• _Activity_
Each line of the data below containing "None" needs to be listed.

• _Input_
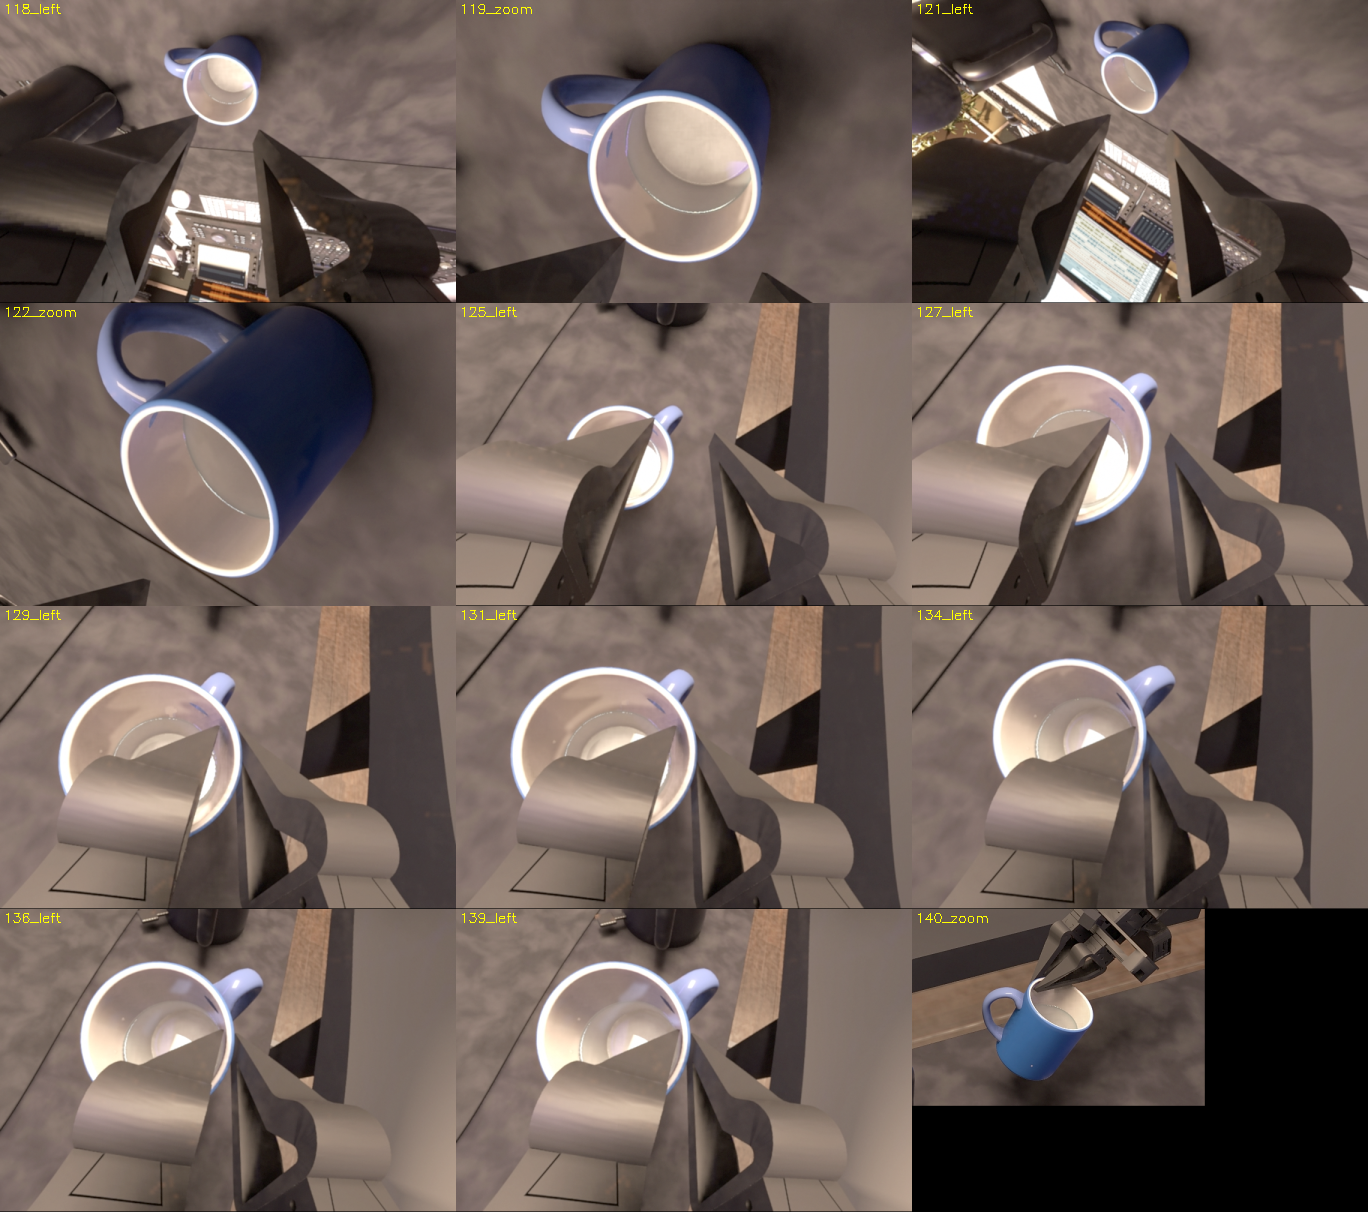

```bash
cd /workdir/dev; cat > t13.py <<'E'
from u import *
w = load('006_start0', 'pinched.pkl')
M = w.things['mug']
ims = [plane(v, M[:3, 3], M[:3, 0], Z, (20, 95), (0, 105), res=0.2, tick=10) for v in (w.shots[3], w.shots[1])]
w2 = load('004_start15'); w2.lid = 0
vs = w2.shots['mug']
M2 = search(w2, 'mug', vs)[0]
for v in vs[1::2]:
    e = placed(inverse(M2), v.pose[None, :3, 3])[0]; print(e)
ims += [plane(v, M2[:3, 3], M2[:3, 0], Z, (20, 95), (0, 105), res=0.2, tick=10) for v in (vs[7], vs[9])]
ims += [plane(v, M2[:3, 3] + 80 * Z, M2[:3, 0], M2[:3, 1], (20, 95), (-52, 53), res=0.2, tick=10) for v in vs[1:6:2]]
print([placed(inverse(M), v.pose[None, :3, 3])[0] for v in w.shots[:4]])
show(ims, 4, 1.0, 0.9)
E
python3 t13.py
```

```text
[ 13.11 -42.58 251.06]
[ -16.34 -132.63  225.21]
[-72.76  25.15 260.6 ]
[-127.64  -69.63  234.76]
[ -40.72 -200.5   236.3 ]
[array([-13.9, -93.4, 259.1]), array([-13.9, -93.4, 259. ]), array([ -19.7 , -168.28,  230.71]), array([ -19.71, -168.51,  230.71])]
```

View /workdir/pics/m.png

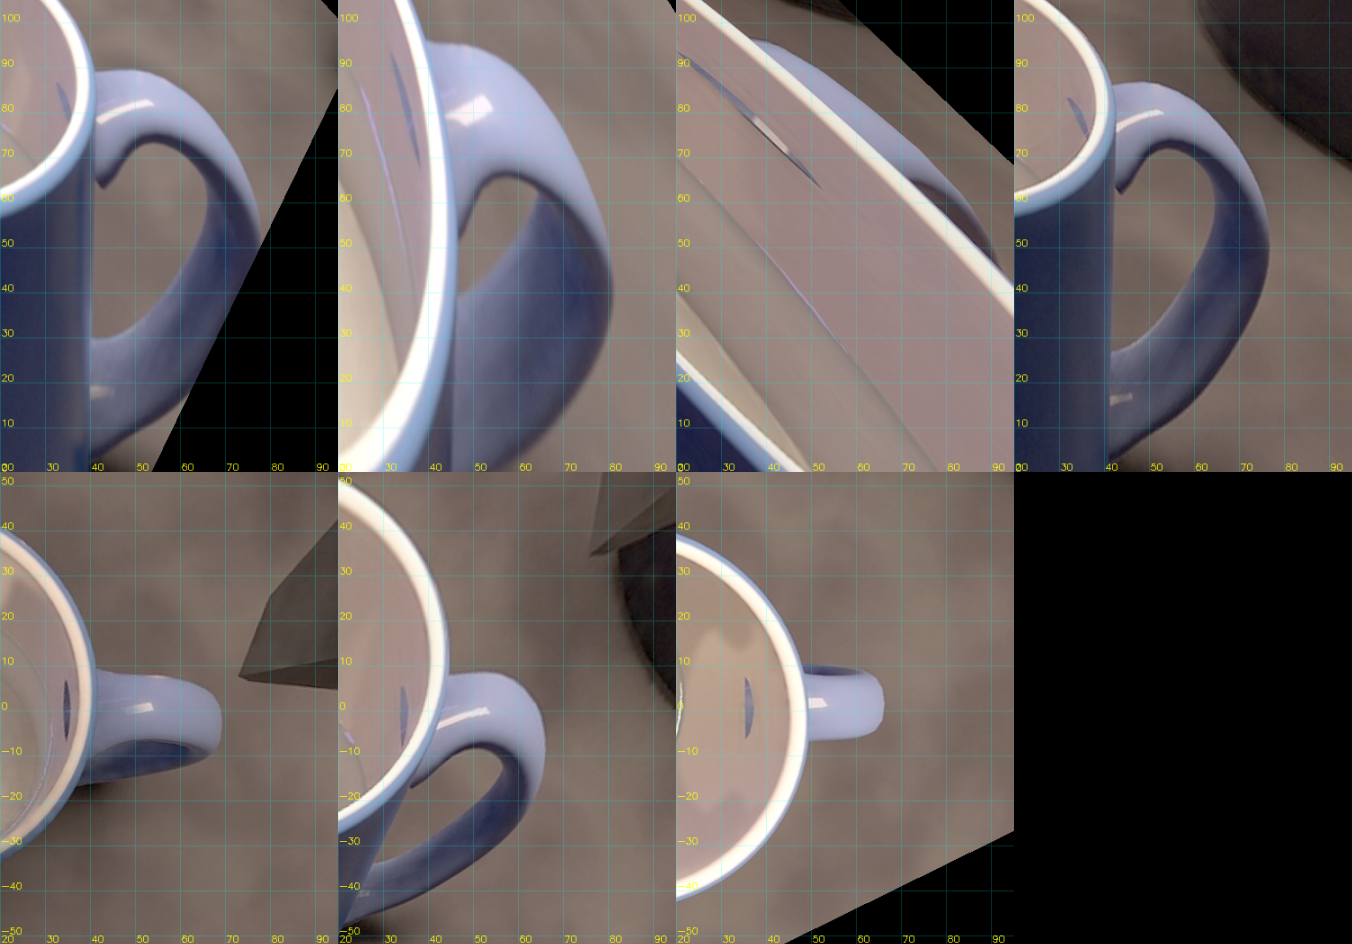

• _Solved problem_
    e = placed(inverse(M2), v.pose[None, :3, 3])[0]; print(e)
print([placed(inverse(M), v.pose[None, :3, 3])[0] for v in w.shots[:4]])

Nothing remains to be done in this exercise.